僕はこの人の名前をまだ知らなかった。メガネをかけているのはクラスで1人しかいなかったため顔は脳裏に焼きついている。何故だかずっと質問しているイメージしか湧いてこない。


「タツヤだ。よろしく。お前はキサラ……だったな。こいつから全て聞き出した」


この人が最初の試験で3位だったタツヤだったのだ。セキハはある程度実力がある人にだけ声をかけている。というかやっぱりこのメガネ……いやタツヤは質問厨だ。間違いない。分からないことがあったらなんでも聞いてくるタイプのやつだ。


「……よろしくお願いします」


「クラスメイトなんだし、タメ口でいいだろ」


「最初キサラ君に話しかけた時、私も同じようなこと言ったんだけどね〜」


既にセキハとタツヤは意気投合しているようだった。それにしてもカゴロウの名付けはどうなっているのだろうか。どちらも名前から組み合わせて決めたようには思えない。もはやめんどくさいからという理由で、下の名前をそっくりそのまま取っているだけでは無いだろうか。


僕たち3人は食堂で肉の定食を頼んだ。何の肉なのかはよく分からない。このメニューの名前が『肉の定食』だからである。だかこの肉はやけに美味だった。柔らかいし、口の中で肉汁がとろける絶妙な焼き加減。久しぶりの幸福感溢れる食事に心が踊る。それと同時に病院食との脱却。気分は上々だ。

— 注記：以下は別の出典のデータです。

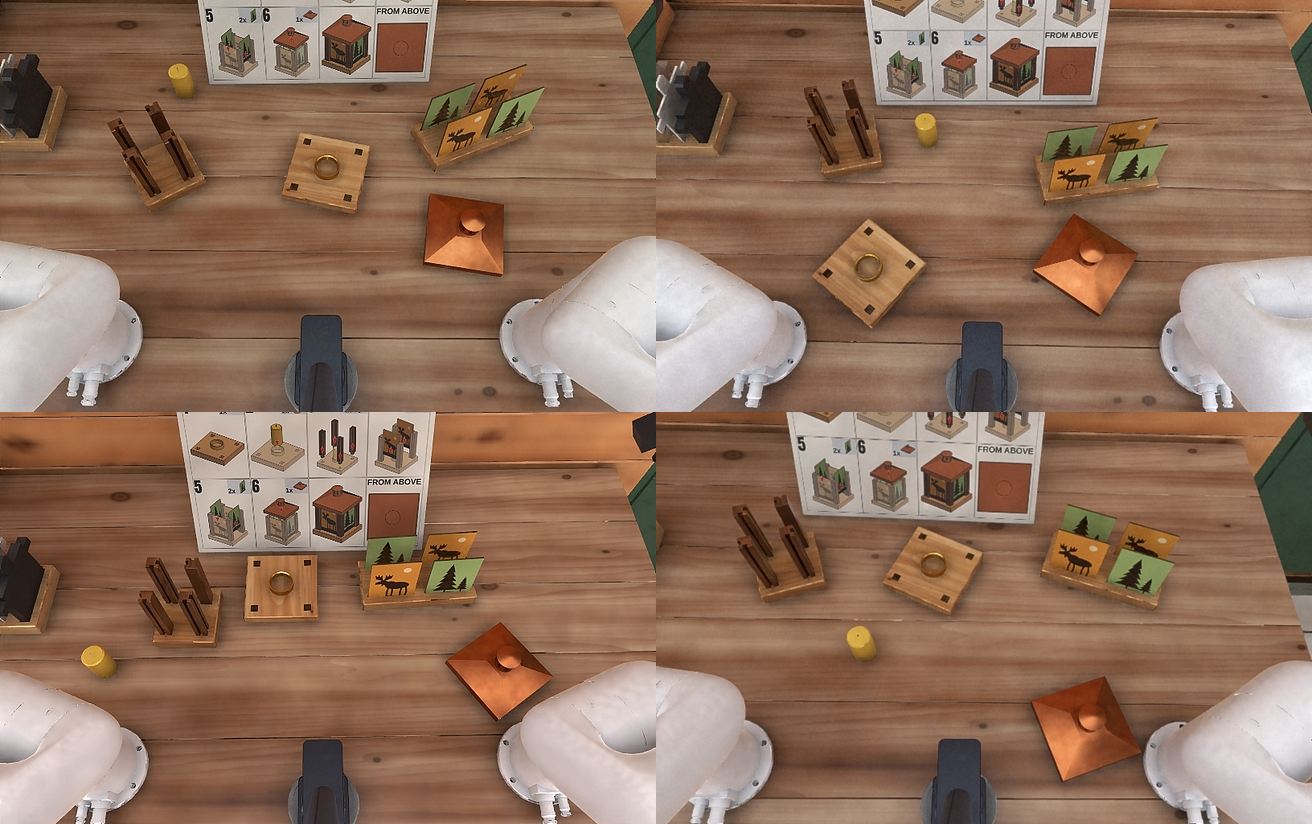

「食事中に聞く質問ではないと思うんだけどさ。2人の死因って何?」


『病院』という単語でふと聞きたくなってしまった。失礼なのは分かってはいたが気になることは早めに聞く主義だ。俺はタツヤなのかもしれない。分からないことは早めに解消しておきたいその一心で頭の制御が出来なくなっている。

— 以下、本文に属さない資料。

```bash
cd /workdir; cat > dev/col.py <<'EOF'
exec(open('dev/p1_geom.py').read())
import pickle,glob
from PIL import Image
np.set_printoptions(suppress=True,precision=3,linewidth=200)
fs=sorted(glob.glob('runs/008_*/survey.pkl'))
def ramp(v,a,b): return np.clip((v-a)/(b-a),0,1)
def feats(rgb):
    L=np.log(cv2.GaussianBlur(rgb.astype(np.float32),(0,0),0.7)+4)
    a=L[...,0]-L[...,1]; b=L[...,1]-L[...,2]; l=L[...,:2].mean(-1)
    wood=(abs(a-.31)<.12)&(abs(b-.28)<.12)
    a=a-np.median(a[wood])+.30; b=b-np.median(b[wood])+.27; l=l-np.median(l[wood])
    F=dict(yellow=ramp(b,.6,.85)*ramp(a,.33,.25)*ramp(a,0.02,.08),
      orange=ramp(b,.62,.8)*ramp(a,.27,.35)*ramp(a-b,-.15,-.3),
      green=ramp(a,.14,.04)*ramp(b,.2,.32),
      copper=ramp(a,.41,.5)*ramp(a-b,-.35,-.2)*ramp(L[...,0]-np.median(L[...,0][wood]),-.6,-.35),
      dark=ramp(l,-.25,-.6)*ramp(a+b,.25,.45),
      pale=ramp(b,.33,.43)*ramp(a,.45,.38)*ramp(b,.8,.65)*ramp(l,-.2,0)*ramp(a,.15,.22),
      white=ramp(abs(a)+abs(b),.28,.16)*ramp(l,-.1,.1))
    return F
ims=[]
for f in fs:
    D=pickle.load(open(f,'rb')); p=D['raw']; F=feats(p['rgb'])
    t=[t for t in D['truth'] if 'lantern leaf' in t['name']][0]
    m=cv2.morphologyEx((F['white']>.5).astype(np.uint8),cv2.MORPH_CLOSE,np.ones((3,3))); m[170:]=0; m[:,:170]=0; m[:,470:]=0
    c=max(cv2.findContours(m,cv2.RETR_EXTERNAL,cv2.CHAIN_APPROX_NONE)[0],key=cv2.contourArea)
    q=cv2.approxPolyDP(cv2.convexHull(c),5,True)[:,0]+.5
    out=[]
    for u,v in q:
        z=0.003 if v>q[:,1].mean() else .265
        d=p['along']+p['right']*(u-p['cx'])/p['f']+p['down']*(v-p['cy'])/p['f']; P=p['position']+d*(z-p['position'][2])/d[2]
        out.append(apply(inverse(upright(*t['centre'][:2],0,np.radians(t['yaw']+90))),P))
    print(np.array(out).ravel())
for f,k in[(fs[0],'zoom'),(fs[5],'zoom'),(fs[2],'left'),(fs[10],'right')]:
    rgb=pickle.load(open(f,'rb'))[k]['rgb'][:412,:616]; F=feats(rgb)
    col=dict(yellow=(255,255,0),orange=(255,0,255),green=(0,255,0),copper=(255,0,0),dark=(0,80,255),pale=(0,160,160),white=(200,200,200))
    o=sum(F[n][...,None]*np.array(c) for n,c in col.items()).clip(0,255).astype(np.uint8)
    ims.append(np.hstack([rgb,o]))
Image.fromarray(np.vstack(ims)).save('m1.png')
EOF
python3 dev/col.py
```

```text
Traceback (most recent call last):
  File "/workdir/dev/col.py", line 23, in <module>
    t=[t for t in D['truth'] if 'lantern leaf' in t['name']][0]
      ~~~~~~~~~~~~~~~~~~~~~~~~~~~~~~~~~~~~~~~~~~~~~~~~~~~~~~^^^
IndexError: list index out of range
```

――するとタツヤが特に否定する訳でもなく話し始める。


「ある日俺は図書館で本を読んでいた。2階建てだったが1階のカウンター席で読んでいたんだ。すると目の前からトラックが突っ込んで来て死んだ。そして今ここにいる」


「へぇ〜2階だったら生き残ってたのにね。運悪いなぁ」


セキハが心のないことを言う。


「運もそうだが、1階を選んでいたのは理由がある。わざわざ2階に上がるのがめんどくさいからだ。それに2階には興味のある本がない。俺がいつも本を読んでいた場所は窓ガラスから太陽光が入ってくる暖かいところだ。そこを好んでいた。暑かろうが寒かろうがずっとそこの席で読んでいた。セキハの言う通り2階で読んでいればそうはならなかった。まあ結果論だけどな」


僕は死因を聞いてしまったことに若干後悔していた。他人事では無いがあまりにも不運である。


「で、セキハは?」


僕ではなくタツヤがセキハに話を振った。


「私は高校生の時いじめられていた。理由なんてない。なのもしていないのに毎日毎日暴力を受けていた。誰にも言う勇気は無かった。私の心は疲弊していたから。だからその考えに至らなかった。ある日、暴力によって頭を打ち付けられた。意識が無くなり病院に搬送された。それでそのまま亡くなったの」


「重いな……」

食事が終わりどこからか取り出した本を読みながら耳だけ聞いていたタツヤが言う。


「逆に聞くけどキサラ君は何で死んだの?」


「僕は小さいころから原因不明の病気を患っていたんだ。で高校2年で力尽きた」


「随分とあっさりだね」


「つまりみんな不遇だな」


「というか転生者はみんなそうでしょ。1回死んでるんだから。ねっキサラ!」


「ま、まあね……」


セキハは明るい性格だった。落ち込んでなどいない。気が強いのだろう。その性格が自分を死なせてしまったのだと思うと少し心が痛い。


不憫な話で締めくくってしまったが、異世界での学校生活は最高だった。今まで友達などいなかった僕だが、気長に話せる仲間ができ、充実した1日目となった。